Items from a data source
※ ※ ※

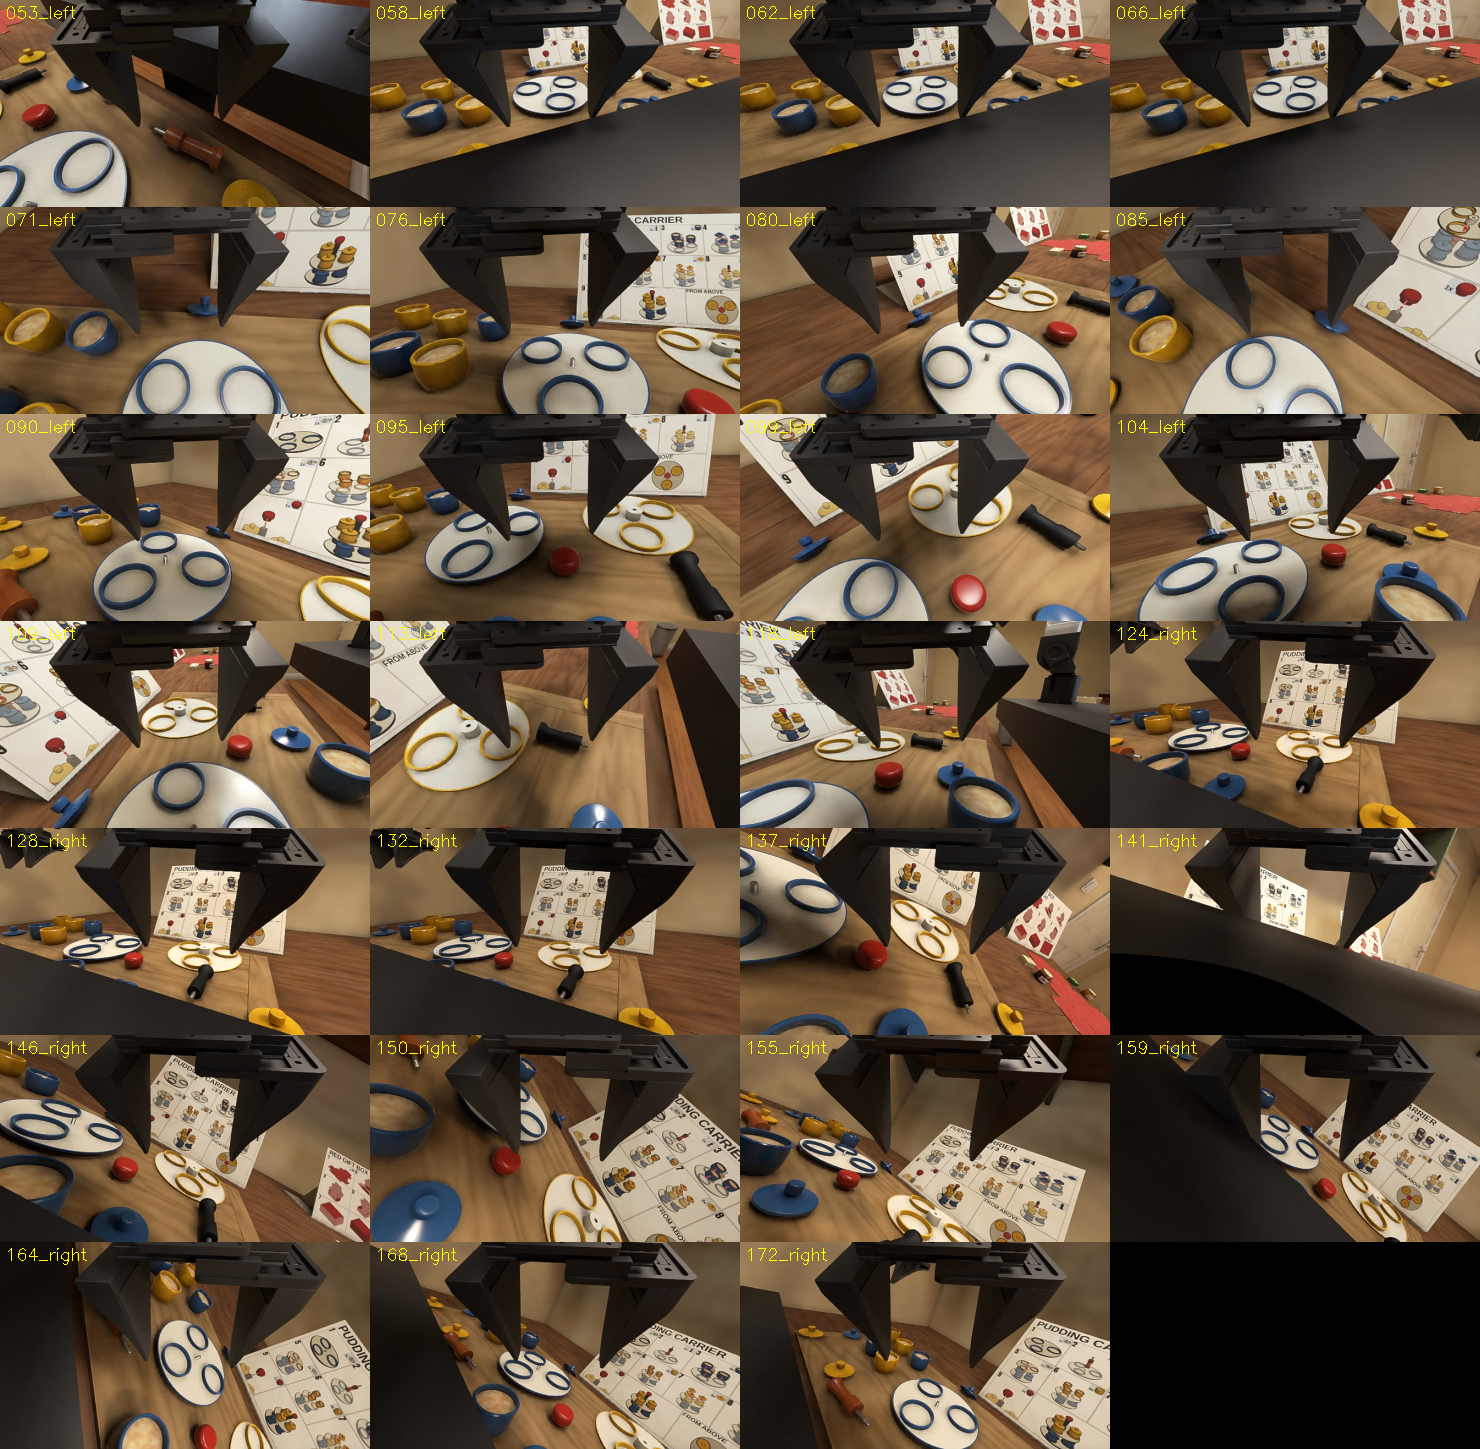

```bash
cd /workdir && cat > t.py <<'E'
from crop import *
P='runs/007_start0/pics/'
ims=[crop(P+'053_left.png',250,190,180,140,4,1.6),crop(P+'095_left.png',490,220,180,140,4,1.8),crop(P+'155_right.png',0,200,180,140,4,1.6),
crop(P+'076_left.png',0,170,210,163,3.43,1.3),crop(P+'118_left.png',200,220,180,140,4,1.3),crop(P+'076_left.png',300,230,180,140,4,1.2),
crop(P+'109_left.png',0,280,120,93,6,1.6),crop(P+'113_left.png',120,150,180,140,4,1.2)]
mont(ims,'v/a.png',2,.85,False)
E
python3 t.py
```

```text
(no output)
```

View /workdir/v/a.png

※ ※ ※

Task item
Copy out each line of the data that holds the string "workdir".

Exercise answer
cd /workdir && cat > t.py <<'E'
View /workdir/v/a.png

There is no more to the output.